In recent days, despite a dearth of public appearances, state media have portrayed Xi as a tireless commander-in-chief. This week they began calling the government’s fight against the virus the "people’s war," a phrase used in the official readout of Xi’s telephone call with President Donald Trump on Friday.

There are increasing signs that the propaganda this time is proving less than persuasive.

The Lunar New Year reception in Beijing where Xi spoke became a source of popular anger, a symbol of a government slow to respond to the suffering in Wuhan. Xi and other leaders appear to have been caught off guard by the ferocity of the epidemic.

Senior officials would almost certainly have been informed of the emerging crisis by the time national health authorities told the World Health Organization on Dec. 31, but neither Xi nor other officials in Beijing informed the public.

Xi’s first acknowledgment of the epidemic came Jan. 20, when brief instructions were issued under his name. His first public appearance after the lockdown of Wuhan on Jan. 23 came two days later, when he presided over a meeting of the Communist Party’s top body, the Politburo Standing Committee, which was shown at length on Chinese television. "We’re sure to be able to win in this battle," he proclaimed.

Back then, the death toll was 106. As it rose, Xi allowed other officials to take on more visible roles. Xi’s only appearances have been meeting foreign visitors in the Great Hall of the People or presiding over Communist Party meetings.

On Jan. 28, Xi met with the executive director of the World Health Organization, Dr. Tedros Adhanom Ghebreyesus, and told Tedros that he "personally directed" the government’s response. Later reports in state media omitted the phrase, saying instead that Xi’s government was "collectively directing" the response.

Since nothing about how Xi is portrayed in state media happens by accident, the tweak suggested a deliberate effort to emphasize shared responsibility.

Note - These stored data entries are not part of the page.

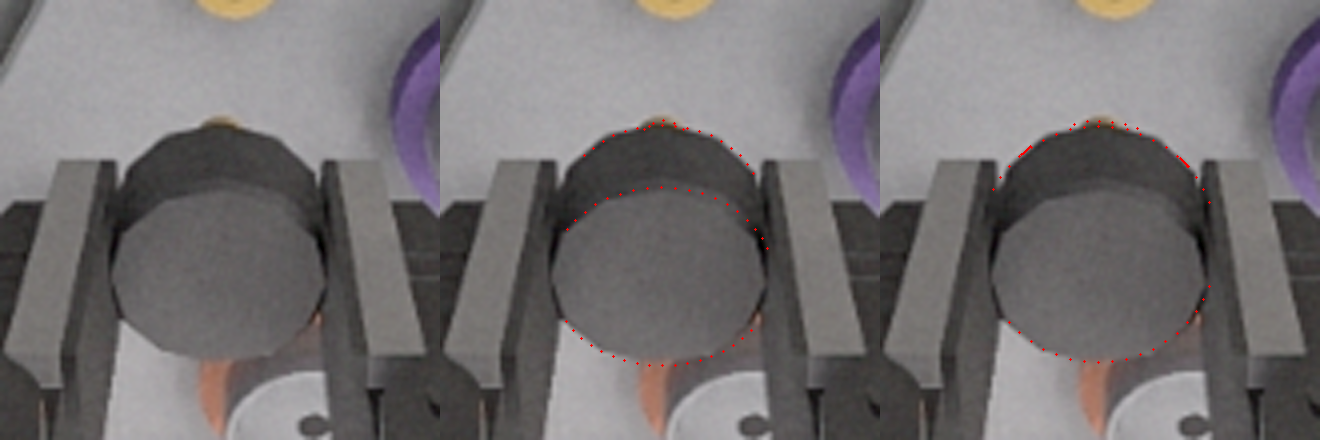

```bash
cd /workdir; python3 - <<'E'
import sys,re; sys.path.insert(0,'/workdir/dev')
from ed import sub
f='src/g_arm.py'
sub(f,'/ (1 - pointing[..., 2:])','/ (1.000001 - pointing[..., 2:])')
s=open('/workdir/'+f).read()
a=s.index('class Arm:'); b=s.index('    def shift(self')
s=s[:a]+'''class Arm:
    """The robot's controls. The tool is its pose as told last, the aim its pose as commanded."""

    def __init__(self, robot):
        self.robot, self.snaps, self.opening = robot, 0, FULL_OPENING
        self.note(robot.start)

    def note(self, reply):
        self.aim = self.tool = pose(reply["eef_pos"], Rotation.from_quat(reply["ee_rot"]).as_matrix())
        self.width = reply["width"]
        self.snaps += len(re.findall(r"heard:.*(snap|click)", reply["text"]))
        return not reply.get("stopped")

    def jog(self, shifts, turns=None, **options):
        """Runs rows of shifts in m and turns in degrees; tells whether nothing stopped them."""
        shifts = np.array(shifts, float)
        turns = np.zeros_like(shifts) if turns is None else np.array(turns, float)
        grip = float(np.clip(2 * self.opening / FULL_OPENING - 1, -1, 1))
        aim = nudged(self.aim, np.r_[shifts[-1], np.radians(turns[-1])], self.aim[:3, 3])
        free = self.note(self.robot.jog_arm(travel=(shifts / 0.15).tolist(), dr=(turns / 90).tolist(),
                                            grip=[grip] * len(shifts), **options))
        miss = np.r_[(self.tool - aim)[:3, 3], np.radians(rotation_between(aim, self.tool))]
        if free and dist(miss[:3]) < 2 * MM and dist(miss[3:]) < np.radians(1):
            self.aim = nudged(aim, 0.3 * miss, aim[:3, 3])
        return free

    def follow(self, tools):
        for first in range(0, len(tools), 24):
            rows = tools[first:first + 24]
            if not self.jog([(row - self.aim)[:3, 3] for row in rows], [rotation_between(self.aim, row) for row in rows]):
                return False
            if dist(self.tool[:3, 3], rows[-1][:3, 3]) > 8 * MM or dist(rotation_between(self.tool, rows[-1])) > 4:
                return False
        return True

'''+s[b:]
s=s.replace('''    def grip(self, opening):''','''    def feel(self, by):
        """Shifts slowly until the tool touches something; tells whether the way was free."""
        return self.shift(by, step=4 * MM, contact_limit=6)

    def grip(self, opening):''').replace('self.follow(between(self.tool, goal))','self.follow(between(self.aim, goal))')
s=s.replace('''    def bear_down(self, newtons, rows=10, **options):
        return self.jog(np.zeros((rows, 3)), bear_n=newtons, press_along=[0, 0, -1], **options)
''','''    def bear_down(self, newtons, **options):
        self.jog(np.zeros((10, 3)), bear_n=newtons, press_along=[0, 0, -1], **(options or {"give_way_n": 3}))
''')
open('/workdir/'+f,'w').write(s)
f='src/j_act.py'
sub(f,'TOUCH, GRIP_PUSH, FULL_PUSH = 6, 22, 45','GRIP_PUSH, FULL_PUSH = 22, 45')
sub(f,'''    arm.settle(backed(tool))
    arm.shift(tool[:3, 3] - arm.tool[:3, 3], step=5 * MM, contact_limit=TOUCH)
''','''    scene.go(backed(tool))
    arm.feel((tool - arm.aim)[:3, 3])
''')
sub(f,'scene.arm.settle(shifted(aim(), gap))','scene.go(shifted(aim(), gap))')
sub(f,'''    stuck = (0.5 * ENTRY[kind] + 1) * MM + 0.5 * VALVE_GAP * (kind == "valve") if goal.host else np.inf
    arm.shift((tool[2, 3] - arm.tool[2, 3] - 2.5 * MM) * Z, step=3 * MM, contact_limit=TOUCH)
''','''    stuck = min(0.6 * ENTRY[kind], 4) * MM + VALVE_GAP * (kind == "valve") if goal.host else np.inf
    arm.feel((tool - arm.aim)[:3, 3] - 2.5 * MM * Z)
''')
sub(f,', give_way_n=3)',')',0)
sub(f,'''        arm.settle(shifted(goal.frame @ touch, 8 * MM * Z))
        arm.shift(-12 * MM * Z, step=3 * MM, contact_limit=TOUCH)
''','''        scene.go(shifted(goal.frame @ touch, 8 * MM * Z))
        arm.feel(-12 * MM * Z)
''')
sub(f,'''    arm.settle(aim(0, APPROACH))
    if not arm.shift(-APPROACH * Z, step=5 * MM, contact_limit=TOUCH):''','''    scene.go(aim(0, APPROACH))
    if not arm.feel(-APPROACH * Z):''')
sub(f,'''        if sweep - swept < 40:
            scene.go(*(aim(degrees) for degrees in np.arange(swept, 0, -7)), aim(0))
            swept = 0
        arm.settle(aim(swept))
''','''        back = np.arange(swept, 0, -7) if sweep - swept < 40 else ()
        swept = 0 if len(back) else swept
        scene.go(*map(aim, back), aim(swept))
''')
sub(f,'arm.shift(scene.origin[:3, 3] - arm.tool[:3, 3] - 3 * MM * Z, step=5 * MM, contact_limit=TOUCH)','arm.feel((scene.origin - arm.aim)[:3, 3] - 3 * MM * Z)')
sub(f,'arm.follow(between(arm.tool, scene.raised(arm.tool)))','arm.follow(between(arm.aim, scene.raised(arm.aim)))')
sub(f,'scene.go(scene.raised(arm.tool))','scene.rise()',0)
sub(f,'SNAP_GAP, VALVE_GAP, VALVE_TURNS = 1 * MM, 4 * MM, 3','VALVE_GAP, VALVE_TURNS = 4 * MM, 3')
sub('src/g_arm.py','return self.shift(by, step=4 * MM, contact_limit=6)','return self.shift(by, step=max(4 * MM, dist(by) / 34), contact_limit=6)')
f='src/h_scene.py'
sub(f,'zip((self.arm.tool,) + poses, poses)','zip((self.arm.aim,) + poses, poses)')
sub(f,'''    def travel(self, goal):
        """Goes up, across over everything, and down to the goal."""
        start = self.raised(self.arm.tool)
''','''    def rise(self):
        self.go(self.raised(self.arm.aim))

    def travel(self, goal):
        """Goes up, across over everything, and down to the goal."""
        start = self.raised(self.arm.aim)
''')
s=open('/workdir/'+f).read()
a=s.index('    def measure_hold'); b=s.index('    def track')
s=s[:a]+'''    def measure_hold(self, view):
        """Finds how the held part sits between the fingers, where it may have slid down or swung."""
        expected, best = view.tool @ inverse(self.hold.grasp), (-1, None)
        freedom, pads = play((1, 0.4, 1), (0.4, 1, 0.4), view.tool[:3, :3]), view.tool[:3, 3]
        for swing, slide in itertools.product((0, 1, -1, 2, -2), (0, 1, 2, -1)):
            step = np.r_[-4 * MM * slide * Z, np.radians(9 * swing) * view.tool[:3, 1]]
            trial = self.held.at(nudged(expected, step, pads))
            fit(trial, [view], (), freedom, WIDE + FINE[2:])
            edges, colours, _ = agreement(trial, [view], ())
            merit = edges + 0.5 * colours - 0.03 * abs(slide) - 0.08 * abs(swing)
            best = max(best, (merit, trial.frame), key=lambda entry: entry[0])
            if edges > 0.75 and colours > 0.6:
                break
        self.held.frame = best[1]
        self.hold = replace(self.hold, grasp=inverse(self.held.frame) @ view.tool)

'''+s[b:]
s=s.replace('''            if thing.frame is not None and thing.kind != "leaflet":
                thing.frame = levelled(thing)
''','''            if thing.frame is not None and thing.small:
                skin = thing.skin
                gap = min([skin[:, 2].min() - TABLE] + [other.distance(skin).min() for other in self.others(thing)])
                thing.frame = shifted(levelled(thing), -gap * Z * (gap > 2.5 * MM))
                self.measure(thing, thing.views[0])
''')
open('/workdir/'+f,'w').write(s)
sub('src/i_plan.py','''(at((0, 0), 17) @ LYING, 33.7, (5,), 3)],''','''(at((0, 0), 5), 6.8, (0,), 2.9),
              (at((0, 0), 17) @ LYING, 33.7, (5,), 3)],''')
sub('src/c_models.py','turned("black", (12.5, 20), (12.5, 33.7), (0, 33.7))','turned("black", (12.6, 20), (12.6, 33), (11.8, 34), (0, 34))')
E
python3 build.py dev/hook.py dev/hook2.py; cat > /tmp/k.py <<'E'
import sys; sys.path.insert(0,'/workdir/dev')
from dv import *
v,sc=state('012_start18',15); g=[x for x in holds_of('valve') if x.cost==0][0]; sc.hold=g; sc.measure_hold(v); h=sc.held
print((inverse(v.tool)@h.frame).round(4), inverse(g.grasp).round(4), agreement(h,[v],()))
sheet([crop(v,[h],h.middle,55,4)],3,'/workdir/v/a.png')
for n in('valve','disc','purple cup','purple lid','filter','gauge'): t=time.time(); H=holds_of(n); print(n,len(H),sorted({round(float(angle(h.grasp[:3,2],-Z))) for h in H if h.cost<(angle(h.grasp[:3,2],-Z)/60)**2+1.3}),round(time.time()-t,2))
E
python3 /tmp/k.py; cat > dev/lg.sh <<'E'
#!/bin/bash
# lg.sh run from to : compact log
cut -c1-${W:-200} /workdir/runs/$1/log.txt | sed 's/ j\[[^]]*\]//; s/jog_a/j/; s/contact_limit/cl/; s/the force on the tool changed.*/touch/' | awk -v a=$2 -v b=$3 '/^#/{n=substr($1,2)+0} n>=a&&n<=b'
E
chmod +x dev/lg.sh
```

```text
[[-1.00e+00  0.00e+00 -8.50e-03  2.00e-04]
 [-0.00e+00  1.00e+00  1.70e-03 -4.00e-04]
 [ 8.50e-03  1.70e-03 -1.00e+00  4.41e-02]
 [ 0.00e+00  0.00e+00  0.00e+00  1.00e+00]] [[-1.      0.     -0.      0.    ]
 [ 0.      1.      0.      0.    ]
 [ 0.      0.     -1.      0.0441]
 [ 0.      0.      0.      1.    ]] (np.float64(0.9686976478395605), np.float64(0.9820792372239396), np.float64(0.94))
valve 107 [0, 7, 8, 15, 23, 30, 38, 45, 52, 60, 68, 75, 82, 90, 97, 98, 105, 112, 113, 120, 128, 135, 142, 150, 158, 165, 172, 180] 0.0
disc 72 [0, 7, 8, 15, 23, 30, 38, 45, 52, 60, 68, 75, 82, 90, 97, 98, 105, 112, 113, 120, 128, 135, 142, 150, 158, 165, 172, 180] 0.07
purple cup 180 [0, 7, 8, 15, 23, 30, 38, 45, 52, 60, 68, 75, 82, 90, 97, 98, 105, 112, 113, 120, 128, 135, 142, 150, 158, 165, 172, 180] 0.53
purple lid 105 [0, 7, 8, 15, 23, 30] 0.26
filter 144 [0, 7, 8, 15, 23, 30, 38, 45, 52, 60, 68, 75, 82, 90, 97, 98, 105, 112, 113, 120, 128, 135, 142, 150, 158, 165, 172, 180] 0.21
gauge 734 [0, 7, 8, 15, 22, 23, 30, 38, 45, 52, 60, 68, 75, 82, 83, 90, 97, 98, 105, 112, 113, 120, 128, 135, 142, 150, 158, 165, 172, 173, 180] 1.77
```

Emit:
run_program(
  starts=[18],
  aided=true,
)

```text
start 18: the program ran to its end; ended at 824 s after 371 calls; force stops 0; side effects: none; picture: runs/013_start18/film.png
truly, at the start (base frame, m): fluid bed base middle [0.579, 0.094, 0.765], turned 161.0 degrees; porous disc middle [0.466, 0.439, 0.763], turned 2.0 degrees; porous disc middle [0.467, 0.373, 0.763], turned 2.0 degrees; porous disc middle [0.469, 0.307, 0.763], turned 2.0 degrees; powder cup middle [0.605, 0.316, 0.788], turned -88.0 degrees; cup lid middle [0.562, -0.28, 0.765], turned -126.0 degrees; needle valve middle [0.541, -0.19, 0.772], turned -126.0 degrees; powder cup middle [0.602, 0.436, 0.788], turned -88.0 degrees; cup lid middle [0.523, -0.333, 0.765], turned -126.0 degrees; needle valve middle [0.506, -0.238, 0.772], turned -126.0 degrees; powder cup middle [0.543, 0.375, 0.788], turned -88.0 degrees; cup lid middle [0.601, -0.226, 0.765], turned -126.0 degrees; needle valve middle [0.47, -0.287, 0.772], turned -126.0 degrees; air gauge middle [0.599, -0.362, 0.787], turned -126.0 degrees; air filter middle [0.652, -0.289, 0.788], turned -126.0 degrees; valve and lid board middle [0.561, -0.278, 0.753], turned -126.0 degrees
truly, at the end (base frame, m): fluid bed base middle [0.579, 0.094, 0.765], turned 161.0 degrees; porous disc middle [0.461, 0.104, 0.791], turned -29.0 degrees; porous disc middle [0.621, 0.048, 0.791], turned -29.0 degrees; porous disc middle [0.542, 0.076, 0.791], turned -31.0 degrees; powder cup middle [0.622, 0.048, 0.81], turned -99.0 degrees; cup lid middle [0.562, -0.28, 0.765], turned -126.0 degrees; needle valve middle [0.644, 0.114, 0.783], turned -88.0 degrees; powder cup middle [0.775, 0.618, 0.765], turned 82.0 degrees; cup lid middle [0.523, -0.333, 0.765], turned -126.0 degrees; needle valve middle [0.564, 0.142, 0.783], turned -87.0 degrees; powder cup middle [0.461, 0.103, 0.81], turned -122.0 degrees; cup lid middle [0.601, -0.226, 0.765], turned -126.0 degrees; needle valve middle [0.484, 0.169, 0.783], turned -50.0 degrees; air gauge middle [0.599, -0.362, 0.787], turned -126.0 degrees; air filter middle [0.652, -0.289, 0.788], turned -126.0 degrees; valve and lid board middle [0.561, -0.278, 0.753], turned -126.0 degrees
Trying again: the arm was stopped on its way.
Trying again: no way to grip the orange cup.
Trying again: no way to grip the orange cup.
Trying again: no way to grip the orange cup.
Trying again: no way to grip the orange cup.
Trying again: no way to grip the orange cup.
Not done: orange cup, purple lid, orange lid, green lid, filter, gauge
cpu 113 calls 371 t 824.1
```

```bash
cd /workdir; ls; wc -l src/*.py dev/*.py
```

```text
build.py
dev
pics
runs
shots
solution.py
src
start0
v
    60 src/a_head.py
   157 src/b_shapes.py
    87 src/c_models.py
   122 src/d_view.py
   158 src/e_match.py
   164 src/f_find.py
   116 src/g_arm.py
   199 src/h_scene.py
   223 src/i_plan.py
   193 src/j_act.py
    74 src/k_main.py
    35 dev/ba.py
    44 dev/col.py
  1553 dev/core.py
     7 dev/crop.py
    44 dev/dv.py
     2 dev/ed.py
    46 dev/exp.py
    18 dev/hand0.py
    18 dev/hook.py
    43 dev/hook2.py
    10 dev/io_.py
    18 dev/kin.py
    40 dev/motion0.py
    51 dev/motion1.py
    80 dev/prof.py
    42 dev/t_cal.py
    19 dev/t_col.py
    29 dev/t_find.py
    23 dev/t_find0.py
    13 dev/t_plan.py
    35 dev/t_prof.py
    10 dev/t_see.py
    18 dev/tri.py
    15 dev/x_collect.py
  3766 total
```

Xi did not appear on official broadcasts again for a week — until a highly scripted meeting Wednesday with the authoritarian leader of Cambodia, Hun Sen.

There is little evidence that Xi has given up power behind the scenes. Li Keqiang, the premier in formal charge of the leadership group for the crisis, and other officials have said that they take their orders from Xi. The group is filled with officials who work closely under Xi, and its directives emphasize his authority.

"The way the epidemic is being handled now from the top just doesn’t fit with the argument that there’s been a clear shift toward more collective, consultative leadership," said Holly Snape, a British Academy Fellow at the University of Glasgow who studies Chinese politics.

The scale of discontent and the potential challenges for Xi could be measured by repeated references online to the nuclear accident at Chernobyl. Many of them came under the guise of viewer reviews of the popular television miniseries of the same name, which is still available for streaming inside China.

"In any era, any country, it’s the same. Cover everything up," one reviewer wrote.

The Soviet Union of 1986, however, was a different country than China in 2020.

The Soviet state was foundering when Chernobyl happened, said Sergey Radchenko, a professor of international relations at Cardiff University in Wales who has written extensively on Soviet and Chinese politics.

"The Chinese authorities, by contrast, are demonstrating an ability to cope, a willingness to take unprecedented measures — logistical feats that may actually increase the regime’s legitimacy," he added.

Radchenko compared Xi’s actions to those of previous leaders in moments of crisis: Mao Zedong after the Cultural Revolution or Deng Xiaoping after the Tiananmen Square crackdown.

"He’s doing what Mao and Deng would have done in similar circumstances: stepping back into the shadows while remaining firmly in charge."